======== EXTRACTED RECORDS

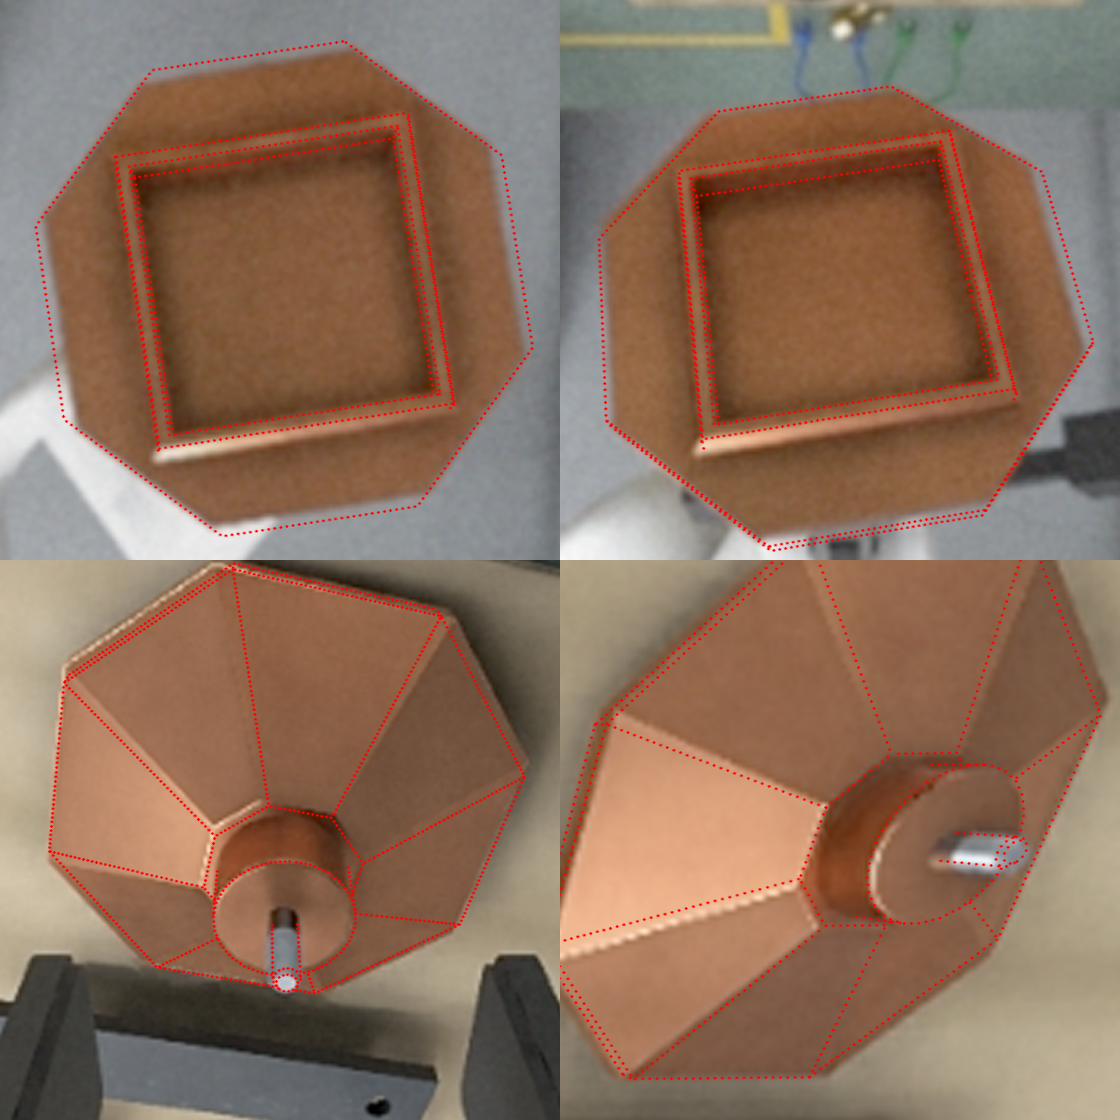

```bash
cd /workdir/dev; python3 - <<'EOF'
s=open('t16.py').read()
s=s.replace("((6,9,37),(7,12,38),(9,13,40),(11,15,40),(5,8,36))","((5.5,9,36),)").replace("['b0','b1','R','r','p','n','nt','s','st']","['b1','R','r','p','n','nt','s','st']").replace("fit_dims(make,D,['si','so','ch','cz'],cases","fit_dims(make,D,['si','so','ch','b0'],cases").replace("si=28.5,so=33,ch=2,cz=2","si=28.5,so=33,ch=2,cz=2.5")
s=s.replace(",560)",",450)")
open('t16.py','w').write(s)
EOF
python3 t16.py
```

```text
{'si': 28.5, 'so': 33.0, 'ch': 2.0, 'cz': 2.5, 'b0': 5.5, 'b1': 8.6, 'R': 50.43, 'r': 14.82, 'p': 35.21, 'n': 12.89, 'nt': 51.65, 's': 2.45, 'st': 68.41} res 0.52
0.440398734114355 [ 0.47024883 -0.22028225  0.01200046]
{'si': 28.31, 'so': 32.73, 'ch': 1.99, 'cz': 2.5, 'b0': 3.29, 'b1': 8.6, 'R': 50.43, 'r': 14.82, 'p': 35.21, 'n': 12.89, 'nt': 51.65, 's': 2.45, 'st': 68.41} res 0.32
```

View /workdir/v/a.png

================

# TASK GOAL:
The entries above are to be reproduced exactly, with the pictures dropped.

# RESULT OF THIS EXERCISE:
```bash
cd /workdir/dev; python3 - <<'EOF'
s=open('t16.py').read()
s=s.replace("((6,9,37),(7,12,38),(9,13,40),(11,15,40),(5,8,36))","((5.5,9,36),)").replace("['b0','b1','R','r','p','n','nt','s','st']","['b1','R','r','p','n','nt','s','st']").replace("fit_dims(make,D,['si','so','ch','cz'],cases","fit_dims(make,D,['si','so','ch','b0'],cases").replace("si=28.5,so=33,ch=2,cz=2","si=28.5,so=33,ch=2,cz=2.5")
s=s.replace(",560)",",450)")
open('t16.py','w').write(s)
EOF
python3 t16.py
```

```text
{'si': 28.5, 'so': 33.0, 'ch': 2.0, 'cz': 2.5, 'b0': 5.5, 'b1': 8.6, 'R': 50.43, 'r': 14.82, 'p': 35.21, 'n': 12.89, 'nt': 51.65, 's': 2.45, 'st': 68.41} res 0.52
0.440398734114355 [ 0.47024883 -0.22028225  0.01200046]
{'si': 28.31, 'so': 32.73, 'ch': 1.99, 'cz': 2.5, 'b0': 3.29, 'b1': 8.6, 'R': 50.43, 'r': 14.82, 'p': 35.21, 'n': 12.89, 'nt': 51.65, 's': 2.45, 'st': 68.41} res 0.32
```

View /workdir/v/a.png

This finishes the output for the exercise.